Nearest in time gives me 0.00 for Berkshire Hathaway.
a big number for silver about 5x what I paid for the stuff, and way too
much, and 0.08 for gold (actually worth much more).
> 
>>> The current price for BRK.A is around 215,880.00 each.  Your price
>>> database doesn't have the data GnuCash needs to give you a
>>> meaningful balance sheet.
>>>
>> It seems to me, it should have the data, since it got at least the data
>> point when each item was purchased, and should be able to use that as
>> the cost basis.
> 
> OK, lets try some detail.
> In Tools / Price Editor
> find BRK.A
> you should have a list that your eye can identify as containing 
> dates and prices for BRK.A.  You should have at a minumum a date 
> and a price for each transaction you have recorded in GnuCash 
> *plus* a price fairly close to the date you want to report on: 
> today or end of last year for example.

There are NO entries in there (NYSE) for Berkshire Hathaway.
There are entries for BRK.B.

Most transactions and stocks and commodities are absent, but some are there.
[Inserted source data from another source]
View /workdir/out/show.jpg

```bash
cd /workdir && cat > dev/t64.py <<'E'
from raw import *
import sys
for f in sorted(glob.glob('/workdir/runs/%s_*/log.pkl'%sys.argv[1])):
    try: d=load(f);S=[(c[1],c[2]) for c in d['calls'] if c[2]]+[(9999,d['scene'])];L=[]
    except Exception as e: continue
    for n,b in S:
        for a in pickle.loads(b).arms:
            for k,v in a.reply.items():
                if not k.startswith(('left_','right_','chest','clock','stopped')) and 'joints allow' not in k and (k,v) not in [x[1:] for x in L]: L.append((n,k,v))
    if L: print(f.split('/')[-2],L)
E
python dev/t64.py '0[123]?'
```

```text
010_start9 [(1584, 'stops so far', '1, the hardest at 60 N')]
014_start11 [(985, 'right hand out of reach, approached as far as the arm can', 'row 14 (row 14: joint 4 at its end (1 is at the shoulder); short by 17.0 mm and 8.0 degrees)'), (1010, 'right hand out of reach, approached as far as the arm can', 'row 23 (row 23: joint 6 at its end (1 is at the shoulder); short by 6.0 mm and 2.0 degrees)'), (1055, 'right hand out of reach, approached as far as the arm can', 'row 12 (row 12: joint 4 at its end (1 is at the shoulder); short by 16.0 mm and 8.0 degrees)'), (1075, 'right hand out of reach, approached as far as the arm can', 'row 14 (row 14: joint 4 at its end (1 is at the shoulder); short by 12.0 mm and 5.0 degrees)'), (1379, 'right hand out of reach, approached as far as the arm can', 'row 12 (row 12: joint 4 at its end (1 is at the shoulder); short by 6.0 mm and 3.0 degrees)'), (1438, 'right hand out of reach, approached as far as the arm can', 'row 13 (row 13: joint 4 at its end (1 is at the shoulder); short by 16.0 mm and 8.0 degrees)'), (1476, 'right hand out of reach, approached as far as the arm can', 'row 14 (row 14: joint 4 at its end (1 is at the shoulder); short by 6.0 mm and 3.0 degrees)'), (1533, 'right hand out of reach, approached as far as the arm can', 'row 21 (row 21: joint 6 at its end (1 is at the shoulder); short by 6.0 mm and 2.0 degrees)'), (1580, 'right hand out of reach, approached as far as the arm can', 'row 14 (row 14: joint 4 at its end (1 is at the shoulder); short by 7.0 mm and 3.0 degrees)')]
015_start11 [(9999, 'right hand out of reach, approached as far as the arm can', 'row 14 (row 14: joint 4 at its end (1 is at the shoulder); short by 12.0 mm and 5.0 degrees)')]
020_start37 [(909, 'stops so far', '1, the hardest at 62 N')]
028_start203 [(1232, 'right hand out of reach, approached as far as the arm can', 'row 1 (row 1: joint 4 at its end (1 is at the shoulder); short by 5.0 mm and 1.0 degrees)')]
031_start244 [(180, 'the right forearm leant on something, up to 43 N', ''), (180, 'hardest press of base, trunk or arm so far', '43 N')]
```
It seems that these are included in a whimsical way.
> 
> Once you've got prices relevant to your report date into the price 
> db for each of your commodites *then* you can start looking at 
> other stuff like the Advanced Portfolio or a Balance Sheet, without 
> that you are asking GnuCash to invent valuations.
> 
I do not think I am asking it to invent valuations. It needs only the
initial transaction in the price editor to determine the cost basis. And
most of these, but not all, are missing.

-- 
  .~.  Jean-David Beyer          Registered Linux User 85642.
  /V\  PGP-Key:166D840A 0C610C8B Registered Machine  1935521.